Internet mi ha spaventata e non sapevo nulla di più di prima, avevo solo un gran vuoto dentro, mi chiedevo perché proprio io… Sono arrivate le dimissioni, e il Prof. Galiè mi ha illustrato la terapia che avrei dovuto seguire. Il modo migliore per affrontare la malattia nel quotidiano era che principalmente dovevo rallentare il mio ritmo di vita, dovevo affrontare tutto con molta più calma e tranquillità.
Nella settimana di ricovero, con l’aiuto delle medicine e di un’alimentazione sana, non tanto diversa che dalla mia solita quotidiana, avevo perso 10 kg di liquidi accumulati e la cura con opsumit e revatio stava già dando i primi risultati. La strada poteva essere solo in discesa, perché il peggio era passato.
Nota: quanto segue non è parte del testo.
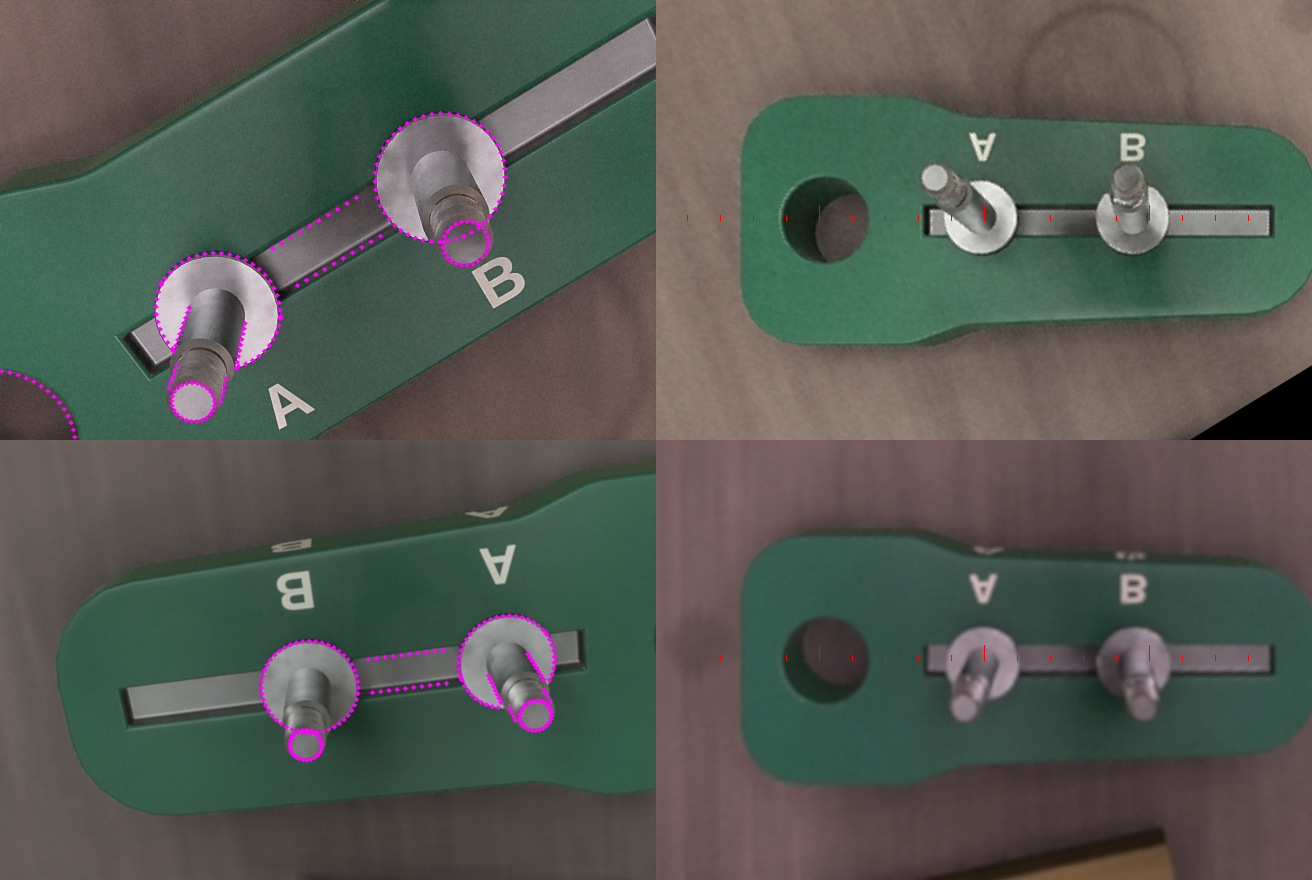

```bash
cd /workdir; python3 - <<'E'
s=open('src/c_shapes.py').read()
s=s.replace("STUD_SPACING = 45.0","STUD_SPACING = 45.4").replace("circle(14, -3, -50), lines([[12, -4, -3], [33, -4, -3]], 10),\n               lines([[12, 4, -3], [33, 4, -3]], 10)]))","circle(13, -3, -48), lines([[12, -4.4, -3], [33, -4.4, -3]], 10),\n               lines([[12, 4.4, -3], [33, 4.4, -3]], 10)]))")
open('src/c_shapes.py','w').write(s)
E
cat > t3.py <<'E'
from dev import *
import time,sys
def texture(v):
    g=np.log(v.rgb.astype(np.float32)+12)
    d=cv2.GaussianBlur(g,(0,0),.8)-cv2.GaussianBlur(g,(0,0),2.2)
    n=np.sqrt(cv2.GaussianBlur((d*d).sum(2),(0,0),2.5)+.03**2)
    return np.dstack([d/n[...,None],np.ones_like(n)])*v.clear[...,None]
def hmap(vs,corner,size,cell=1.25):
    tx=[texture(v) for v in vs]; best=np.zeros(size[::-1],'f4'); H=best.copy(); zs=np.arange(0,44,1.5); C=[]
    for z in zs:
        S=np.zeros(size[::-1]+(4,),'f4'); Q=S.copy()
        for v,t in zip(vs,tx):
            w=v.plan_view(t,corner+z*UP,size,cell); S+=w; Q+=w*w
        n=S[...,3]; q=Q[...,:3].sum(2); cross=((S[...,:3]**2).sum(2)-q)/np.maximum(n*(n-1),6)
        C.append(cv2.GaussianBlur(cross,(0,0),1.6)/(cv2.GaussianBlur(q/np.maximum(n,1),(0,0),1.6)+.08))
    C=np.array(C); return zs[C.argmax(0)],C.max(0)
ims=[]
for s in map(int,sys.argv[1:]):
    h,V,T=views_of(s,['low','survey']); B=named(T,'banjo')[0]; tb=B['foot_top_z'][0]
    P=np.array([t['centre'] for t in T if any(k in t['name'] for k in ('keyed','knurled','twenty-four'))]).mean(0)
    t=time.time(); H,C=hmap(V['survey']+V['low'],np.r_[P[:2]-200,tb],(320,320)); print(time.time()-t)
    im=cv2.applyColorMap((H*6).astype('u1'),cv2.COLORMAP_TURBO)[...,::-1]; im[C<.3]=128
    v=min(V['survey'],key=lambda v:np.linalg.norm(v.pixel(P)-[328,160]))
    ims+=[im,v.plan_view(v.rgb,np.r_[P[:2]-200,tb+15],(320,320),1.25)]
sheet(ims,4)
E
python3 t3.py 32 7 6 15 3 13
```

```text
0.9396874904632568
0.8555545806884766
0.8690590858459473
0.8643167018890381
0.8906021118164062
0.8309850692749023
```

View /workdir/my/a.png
All’inizio non è stato facile accettare la malattia, e sinceramente tutt’ora sto ancora lavorando sul metabolizzare che ho limiti fisici. È stato faticoso accettare che non potevo più fare la vita che facevo fino a qualche tempo prima.
Inutile dire che ho dovuto lasciare il lavoro di commessa di gastronomia al supermercato perché troppo pesante; quindi mi sono dovuta rassegnare al riposo e a cercare un lavoro più adatto alle mie nuove condizioni. La notizia più brutta è stata che purtroppo non sarebbe stato possibile avere bambini, perché la gestazione e il parto sarebbero troppo pesanti per il mio cuore e per il mio corpo, diventare mamma era la cosa che più desideravo, ma si vede che non è quello che il destino aveva progettato per me. Fortunatamente il mio compagno ha tre splendidi e vivaci nipoti che con il loro affetto mi aiutano molto a non sentire la mancanza di bambini nella mia vita.
A distanza di mesi, nel dicembre 2017, ho iniziato un nuovo lavoro, impiegata presso un’azienda del mio paese. Il lavoro l’ho trovato grazie all’invalidità che mi è stata riconosciuta, odiata all’inizio perché mi faceva sembrare ancora più diversa, ma ben voluta quando mi ha “regalato” la possibilità di un nuovo lavoro che è quello che ho sempre amato e per il quale ho tanto studiato.
La mia fortuna è di avere vicino genitori che mi vogliono bene, un’amica che è una sorella e un fidanzato che mi adora e che nonostante tutto è sempre stato al mio fianco, anche quando stavo male e piangevo come una matta senza tregua e senza un particolare motivo.
Un ringraziamento particolare va al mio medico di famiglia, il Dott. Pier Paolo Mazzucchelli, che è sempre presente e pronto per ogni mia esigenza, a tutto lo staff dell’ambulatorio del S. Orsola-Malpighi, che da settembre mi segue nei miei controlli periodici e ultimo, ma non in ordine di riconoscimento, un apprezzamento e un ringraziamento speciale lo faccio a tutto il personale del reparto al S. Orsola-Malpighi, perché con professionalità e bravura, nonché affetto, mi ha aiutata nella settimana di ricovero. Grazie di cuore al Prof. Galiè che con i suoi studi, il suo lavoro e la passione che mette in quello che fa mi ha letteralmente donato una seconda vita.
È molto dura accettare e affrontare la nostra unica e rara malattia, ma con l’aiuto dei gruppi di sostegno, conosciuti on-line e tramite l’associazione, piano piano la sto affrontando al meglio e sto assaporando i pregi e i difetti di questa mia nuova vita. L’IP mi ha insegnato a pensare molto più a me stessa e ad apprezzare ciò che la vita mi riserva perché, nonostante sia beffarda e difficile, ne abbiamo una sola e dobbiamo viverla apprezzando ogni singolo minuto che ci viene donato.